If price were all that mattered, we'd all move to Pittsburgh.

I have an avocado tree, and all I can tell you is that you'd better love rats. Its their favorite food.

Ok- so there are people who feel strongly about our house hunt.

We are living in a too small house with a big yard and a poor performing elementary school, a marginal middle school and a poor high school. We own this house and I just sold my house.

Are the angry commenters advocating that we suck it up and the six of us continue to live in a 1300 sq ft place with one bathroom? That we move to a 2hr commute point? That we stop being so picky?

Hula Girl,

Off topic. Seriously, where do you send your kid for med school? tuition and board for only $21K? Even UCLA (a public school, but for professional schools, it shouldn't make too much difference) charges $22K just for tuition alone. I figure if I send my kid (he's only 1.5 right now) to med school in the future, the total cost for 4 years now (a lot of my friends are MDs) would be over $200K, that's $50K a year (similar to what UCLA Med school lists on its web site for perspective applicants). So, at $21K, that's truly a bargain.

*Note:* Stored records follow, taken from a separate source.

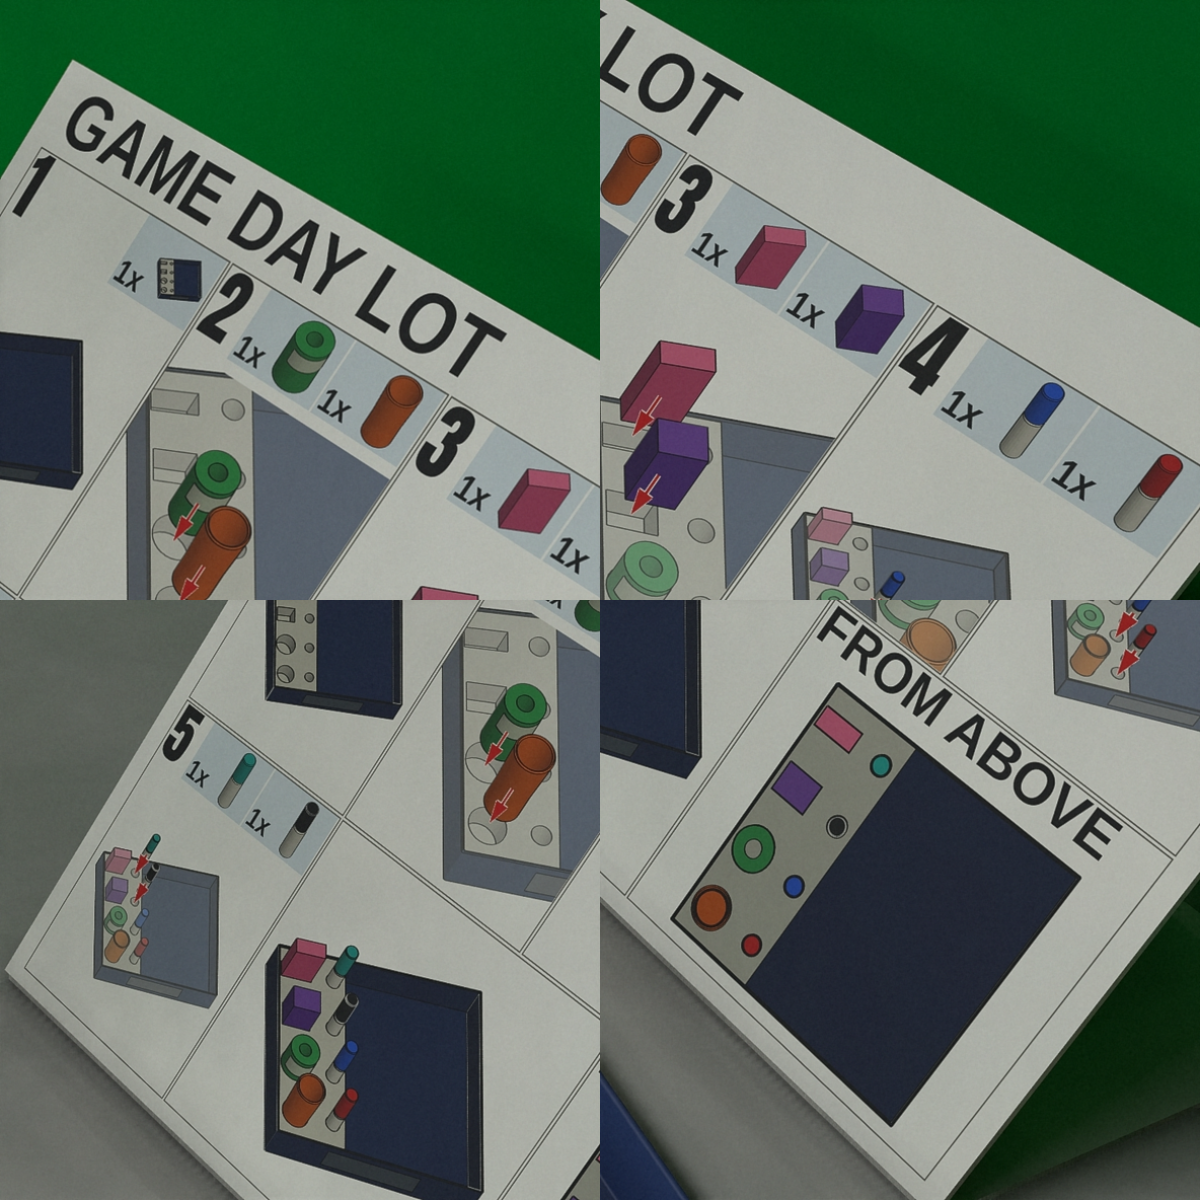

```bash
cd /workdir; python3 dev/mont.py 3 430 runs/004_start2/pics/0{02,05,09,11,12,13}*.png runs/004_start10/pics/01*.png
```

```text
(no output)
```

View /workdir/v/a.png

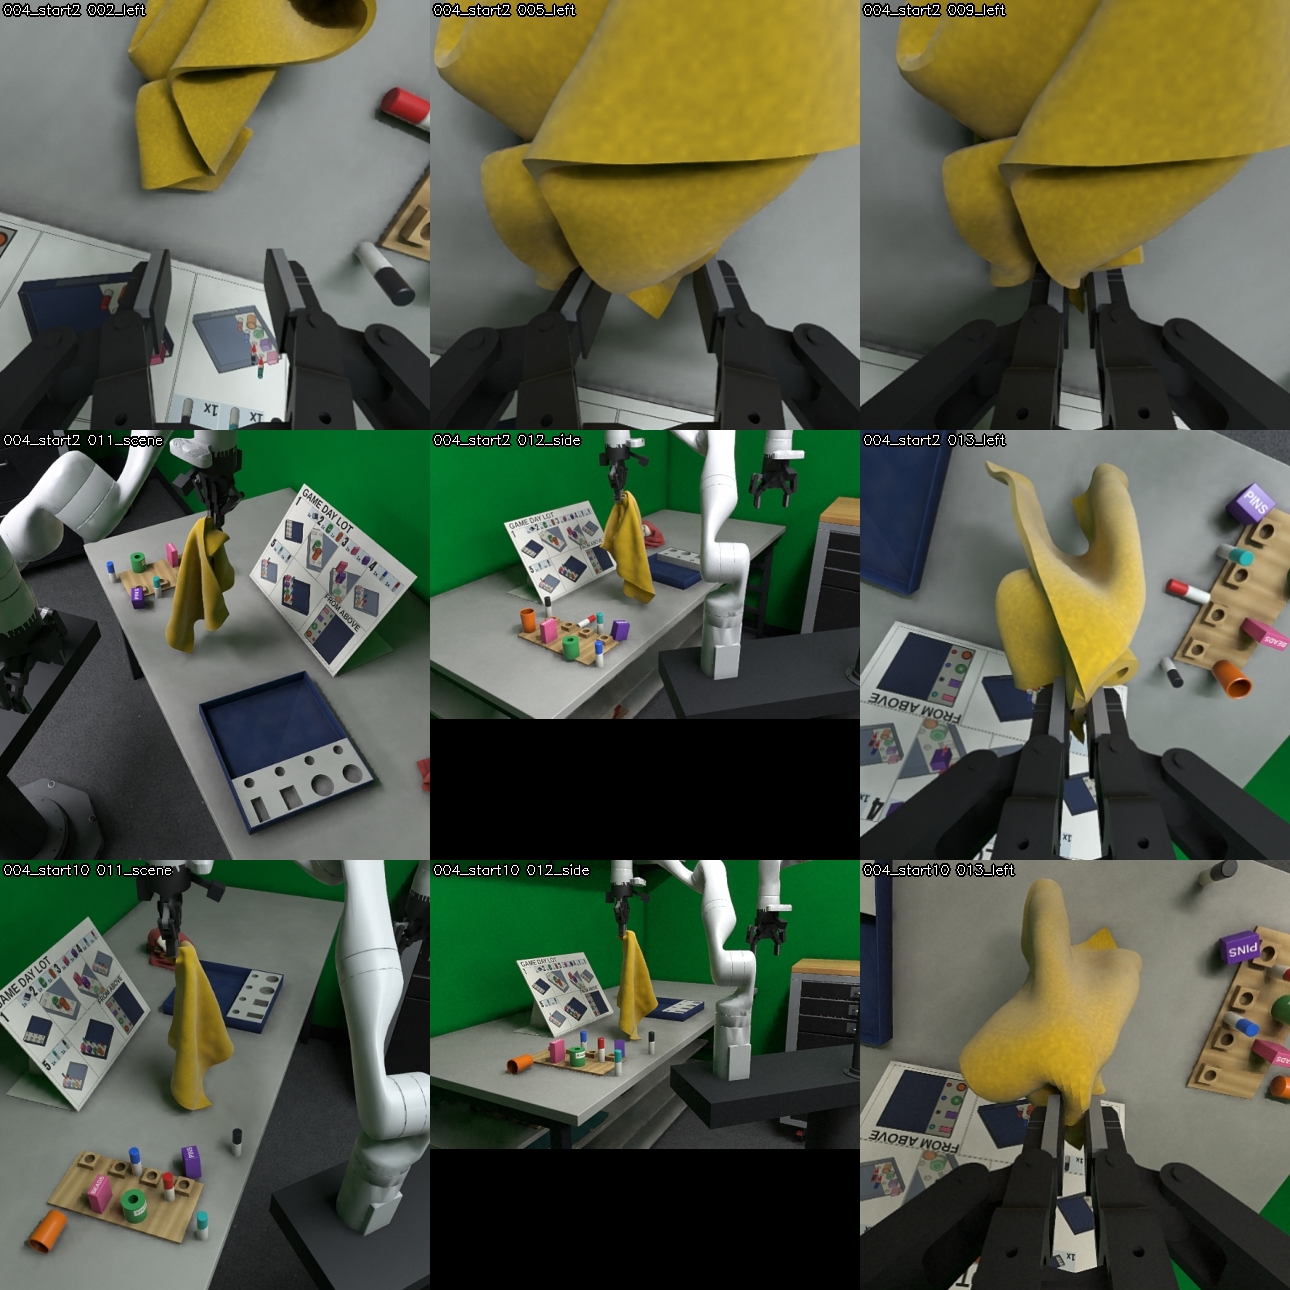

Regarding this topic -- I see nothing wrong with buying houses near good school districts. I am not sure why, but it seems property values tend to be be more robust in these areas. I bought where I live this year precisely because it has the second highest API score among LA County High Schools (second to Whitney), and third in S. Cal (1 point behind Troy High).

1. If this family is going to be in the house for a decade or more, then it's not completely crazy to buy now. They can weather a 50% drop in price and the subsequent long term build up. They may also have some tax reasons for wanting to buy a house (since they just sold a house, right?). In any case, they obviously dont want to rent a bigger house (plenty out there that would fit their family, but I am tired of making that argument). So they want to buy. Accept that and move on.

2. Their priority is to have a place for their giant swingset. Some people like to be within walking distance of restaurants/bars/clubs, others like views of mountains or beaches. For every taste, there is always someone who thinks it is stupid and a waste of money. These people love their monster swingset. Accept that and move on.

3. They want the best deal they can possibly get, and they even have a list of things they would love to have in a perfect world (like rats, er, I mean avocados). You, reader, have a similar list, and I bet everyone's dream house list has one thing that would seem stupid to everyone else. Accept that and move on.

There we go. Hopefully some of you will accept these things and continue to comment on these posts. For the rest of you, "move on" means just stop reading Westside Story.

And Pete, adding one new blogger was a good start, but some additional diversity wouldn't hurt. I'm not a candidate because my story is not very exciting, but there must be someone out there who can provide a different perspective. And the more perspectives, the better.